Jump to content
While the thread author can add an update and reopen discussion, this thread was last posted in over a month ago. Want to continue the conversation? Feel free to start a new thread instead!

Recommended Posts

Posted

Its been 17 weeks today since my ex cheated on me and broke up with me,no idea what made me just count the weeks,i actually thought i was pushing on 5 months,oh well lol.

 

I have to say though that im a million times better than i was say 8 weeks ago,my life is basically normal now,i eat and sleep perfectly,i can go about my day normally,basically i feel pretty good. It has been hard though and i still sometimes think about her,shes more of a passing thought now though instead of being constantly on my mind,thank god lol.

 

So what has helped me get where i am today (id say im 80% healed)

NC has helped so much,being in contact with them just holds you back and you can always find out stuff that hurts.

Deleted/blocked my ex and her friends on facebook,no way did i want to see what she was upto.
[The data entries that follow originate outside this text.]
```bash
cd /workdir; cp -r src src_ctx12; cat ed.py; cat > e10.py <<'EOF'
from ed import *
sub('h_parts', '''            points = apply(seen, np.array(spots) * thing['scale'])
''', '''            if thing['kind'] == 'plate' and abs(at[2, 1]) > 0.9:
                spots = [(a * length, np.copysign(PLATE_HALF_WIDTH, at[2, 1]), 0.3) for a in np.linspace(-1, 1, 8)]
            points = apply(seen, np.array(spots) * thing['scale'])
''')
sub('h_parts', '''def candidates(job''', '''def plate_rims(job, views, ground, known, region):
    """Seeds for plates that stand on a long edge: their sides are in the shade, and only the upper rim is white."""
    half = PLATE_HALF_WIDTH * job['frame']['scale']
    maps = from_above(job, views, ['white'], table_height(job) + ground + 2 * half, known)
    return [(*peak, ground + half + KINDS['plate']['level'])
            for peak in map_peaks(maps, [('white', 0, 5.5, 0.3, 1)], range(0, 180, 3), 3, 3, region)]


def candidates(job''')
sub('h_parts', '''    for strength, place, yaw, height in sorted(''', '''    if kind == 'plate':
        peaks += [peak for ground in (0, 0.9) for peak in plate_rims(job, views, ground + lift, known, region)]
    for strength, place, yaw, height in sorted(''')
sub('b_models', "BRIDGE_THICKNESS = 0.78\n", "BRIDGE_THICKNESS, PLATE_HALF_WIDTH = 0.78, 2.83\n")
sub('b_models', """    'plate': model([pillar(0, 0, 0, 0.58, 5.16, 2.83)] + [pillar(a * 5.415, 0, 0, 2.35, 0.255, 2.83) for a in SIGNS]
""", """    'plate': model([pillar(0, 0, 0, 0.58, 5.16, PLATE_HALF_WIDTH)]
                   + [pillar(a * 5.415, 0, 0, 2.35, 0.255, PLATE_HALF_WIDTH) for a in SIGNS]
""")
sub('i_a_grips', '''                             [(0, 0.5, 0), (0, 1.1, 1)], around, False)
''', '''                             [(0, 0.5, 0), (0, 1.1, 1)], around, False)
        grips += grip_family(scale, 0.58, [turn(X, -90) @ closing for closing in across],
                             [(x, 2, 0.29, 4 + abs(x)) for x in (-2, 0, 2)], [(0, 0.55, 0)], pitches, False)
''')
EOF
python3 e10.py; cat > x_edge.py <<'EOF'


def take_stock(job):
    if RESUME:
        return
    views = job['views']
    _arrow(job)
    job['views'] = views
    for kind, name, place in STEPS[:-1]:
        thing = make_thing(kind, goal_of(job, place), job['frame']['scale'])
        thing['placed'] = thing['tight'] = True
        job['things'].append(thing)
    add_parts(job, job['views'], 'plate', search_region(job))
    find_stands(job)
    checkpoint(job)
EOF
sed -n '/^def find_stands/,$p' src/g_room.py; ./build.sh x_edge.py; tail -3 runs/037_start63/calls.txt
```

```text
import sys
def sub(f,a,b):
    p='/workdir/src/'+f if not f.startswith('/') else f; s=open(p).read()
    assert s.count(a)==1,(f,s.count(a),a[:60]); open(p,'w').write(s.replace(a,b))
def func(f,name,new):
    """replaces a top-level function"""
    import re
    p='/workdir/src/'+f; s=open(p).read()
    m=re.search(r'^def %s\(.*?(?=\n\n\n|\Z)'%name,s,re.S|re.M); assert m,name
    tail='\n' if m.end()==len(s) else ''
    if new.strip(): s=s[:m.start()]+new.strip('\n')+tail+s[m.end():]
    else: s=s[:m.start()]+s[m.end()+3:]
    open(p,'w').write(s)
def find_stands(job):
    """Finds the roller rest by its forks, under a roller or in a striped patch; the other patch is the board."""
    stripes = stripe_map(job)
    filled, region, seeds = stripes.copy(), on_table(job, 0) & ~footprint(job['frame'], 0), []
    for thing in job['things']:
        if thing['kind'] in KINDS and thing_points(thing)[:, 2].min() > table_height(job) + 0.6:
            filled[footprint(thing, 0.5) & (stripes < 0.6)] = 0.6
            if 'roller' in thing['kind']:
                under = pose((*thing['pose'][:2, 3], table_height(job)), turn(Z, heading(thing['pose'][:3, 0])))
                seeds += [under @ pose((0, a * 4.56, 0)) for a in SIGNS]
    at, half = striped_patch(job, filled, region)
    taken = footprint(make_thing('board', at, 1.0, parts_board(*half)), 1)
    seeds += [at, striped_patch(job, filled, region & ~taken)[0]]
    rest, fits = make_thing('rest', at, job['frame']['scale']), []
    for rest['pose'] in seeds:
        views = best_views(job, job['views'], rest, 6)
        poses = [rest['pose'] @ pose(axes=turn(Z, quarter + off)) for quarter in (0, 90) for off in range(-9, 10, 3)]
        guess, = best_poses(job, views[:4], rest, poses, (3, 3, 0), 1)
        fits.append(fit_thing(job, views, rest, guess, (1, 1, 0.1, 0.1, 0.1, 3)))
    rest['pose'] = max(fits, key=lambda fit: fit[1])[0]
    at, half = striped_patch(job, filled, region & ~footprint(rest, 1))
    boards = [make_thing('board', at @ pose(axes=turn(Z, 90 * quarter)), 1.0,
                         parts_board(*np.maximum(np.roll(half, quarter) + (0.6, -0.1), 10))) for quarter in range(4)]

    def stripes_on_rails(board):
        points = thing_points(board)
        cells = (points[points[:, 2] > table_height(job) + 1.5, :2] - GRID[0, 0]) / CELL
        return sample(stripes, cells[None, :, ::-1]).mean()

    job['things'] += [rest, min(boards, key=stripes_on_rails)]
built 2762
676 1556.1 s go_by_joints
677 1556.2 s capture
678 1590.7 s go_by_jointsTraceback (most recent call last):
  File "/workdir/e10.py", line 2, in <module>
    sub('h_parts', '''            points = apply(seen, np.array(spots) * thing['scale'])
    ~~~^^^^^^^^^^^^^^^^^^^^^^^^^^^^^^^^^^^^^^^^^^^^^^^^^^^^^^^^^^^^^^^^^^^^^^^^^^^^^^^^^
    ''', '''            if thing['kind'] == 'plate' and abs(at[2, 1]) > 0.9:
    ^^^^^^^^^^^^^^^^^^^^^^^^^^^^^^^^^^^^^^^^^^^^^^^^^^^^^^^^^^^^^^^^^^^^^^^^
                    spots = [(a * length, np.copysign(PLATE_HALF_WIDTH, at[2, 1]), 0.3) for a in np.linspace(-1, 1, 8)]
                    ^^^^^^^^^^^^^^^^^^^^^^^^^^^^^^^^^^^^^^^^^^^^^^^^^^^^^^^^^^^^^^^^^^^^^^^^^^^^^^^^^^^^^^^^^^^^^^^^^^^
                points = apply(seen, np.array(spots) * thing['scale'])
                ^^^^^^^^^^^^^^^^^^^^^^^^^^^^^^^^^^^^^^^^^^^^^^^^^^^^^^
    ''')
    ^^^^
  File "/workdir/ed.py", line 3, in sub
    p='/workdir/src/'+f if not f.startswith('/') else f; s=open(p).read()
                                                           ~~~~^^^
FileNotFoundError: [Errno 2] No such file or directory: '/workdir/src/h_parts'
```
Kept busy,it helped take my mind off her.

New job,helped me get out of debt,well just about anyway so thats a big weight off my shoulders.

Joined my local soccer team,keeps me fit and i love it,i played for this team for years but left when i met my ex,im glad to be back though.

Started hanging around my old friends again,this has helped loads tbh,socialising is a key factor in moving on.

I even had a date,it went well at 1st but i decided she wasnt for me,i was honest with her too.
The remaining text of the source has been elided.